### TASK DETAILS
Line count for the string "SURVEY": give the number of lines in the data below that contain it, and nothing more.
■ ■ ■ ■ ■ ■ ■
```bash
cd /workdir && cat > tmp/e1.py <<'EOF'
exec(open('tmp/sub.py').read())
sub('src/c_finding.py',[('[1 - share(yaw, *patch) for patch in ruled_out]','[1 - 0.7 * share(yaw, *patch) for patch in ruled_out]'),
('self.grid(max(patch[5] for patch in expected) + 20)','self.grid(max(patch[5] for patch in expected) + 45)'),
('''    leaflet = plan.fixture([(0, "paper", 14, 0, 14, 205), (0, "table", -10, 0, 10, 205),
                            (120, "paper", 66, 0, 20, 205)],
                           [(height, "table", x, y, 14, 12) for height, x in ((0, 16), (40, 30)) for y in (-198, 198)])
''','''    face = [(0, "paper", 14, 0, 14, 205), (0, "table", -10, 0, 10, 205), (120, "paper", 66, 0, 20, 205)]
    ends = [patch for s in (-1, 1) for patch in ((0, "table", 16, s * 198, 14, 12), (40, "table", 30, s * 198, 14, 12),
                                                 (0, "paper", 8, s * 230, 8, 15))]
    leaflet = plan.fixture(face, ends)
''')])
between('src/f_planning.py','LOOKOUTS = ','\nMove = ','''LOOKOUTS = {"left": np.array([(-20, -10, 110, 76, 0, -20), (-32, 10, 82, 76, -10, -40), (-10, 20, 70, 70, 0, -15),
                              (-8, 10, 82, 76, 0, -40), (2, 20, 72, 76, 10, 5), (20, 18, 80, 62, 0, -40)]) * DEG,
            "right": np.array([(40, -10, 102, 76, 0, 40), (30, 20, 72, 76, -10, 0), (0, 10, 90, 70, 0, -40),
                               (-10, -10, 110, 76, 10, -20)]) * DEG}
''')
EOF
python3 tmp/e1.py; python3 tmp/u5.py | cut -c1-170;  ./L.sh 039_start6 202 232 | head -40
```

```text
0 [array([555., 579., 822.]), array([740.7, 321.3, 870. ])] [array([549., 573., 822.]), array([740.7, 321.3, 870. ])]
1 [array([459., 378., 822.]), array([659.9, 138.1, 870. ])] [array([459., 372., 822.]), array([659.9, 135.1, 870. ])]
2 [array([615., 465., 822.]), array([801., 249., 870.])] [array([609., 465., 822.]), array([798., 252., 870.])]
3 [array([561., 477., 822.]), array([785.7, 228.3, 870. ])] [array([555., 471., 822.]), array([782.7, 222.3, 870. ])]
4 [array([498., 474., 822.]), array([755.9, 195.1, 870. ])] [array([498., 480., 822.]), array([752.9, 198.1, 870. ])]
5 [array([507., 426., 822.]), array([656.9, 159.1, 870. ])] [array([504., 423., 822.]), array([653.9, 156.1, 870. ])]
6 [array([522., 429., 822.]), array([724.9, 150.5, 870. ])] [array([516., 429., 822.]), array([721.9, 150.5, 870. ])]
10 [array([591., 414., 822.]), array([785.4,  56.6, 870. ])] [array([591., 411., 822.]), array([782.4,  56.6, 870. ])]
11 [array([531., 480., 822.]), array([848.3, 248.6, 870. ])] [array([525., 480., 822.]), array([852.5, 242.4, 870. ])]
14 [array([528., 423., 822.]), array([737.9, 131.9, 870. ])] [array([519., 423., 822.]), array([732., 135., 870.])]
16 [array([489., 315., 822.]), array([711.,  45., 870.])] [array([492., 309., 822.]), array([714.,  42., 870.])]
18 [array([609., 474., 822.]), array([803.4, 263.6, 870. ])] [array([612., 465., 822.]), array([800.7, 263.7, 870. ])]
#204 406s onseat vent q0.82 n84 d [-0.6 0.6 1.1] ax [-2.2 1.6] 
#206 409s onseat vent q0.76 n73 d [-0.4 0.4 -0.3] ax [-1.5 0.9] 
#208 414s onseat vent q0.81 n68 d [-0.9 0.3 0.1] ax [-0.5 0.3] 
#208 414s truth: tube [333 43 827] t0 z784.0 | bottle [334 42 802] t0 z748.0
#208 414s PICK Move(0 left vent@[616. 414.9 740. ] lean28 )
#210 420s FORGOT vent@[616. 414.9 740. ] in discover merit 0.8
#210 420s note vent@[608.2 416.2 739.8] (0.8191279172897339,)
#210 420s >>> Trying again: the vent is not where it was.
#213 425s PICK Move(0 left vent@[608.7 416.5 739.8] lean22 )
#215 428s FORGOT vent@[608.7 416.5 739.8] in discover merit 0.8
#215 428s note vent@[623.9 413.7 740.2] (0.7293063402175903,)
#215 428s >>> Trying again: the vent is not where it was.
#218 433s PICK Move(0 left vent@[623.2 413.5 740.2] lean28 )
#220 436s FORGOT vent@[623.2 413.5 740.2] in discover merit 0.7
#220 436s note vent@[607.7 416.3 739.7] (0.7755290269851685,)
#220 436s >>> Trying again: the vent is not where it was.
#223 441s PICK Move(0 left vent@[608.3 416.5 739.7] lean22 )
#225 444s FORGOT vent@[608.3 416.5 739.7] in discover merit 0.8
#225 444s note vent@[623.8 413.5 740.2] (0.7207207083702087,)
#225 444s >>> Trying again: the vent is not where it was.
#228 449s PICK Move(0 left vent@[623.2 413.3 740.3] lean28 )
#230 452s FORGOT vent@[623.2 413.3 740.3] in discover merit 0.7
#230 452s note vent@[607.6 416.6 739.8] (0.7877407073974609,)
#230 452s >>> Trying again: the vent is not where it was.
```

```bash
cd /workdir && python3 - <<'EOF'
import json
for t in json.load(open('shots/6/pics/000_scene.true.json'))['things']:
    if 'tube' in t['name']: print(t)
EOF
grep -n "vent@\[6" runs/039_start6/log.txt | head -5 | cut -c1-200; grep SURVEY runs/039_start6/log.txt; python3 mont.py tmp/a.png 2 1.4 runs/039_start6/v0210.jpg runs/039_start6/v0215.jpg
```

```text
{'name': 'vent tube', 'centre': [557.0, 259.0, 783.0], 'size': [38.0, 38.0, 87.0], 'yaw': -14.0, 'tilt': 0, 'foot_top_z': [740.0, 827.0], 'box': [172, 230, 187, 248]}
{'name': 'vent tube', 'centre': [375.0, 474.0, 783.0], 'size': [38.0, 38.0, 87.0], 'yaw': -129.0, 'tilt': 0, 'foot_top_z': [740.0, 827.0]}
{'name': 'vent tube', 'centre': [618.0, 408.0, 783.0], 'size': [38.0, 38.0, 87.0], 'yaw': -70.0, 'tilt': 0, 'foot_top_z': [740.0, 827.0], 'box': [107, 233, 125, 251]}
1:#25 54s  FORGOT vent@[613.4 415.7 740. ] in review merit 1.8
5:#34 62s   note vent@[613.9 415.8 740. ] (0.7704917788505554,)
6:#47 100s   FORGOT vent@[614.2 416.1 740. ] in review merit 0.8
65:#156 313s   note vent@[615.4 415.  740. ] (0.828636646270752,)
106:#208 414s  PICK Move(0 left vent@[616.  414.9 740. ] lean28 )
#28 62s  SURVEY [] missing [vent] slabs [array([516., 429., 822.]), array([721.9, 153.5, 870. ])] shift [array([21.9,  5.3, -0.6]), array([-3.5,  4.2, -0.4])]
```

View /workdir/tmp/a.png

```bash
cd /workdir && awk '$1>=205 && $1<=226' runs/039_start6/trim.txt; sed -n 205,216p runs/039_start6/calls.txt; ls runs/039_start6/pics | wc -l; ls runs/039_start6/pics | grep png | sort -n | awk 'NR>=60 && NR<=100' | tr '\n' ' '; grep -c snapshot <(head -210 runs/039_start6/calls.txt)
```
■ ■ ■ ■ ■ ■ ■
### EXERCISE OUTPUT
2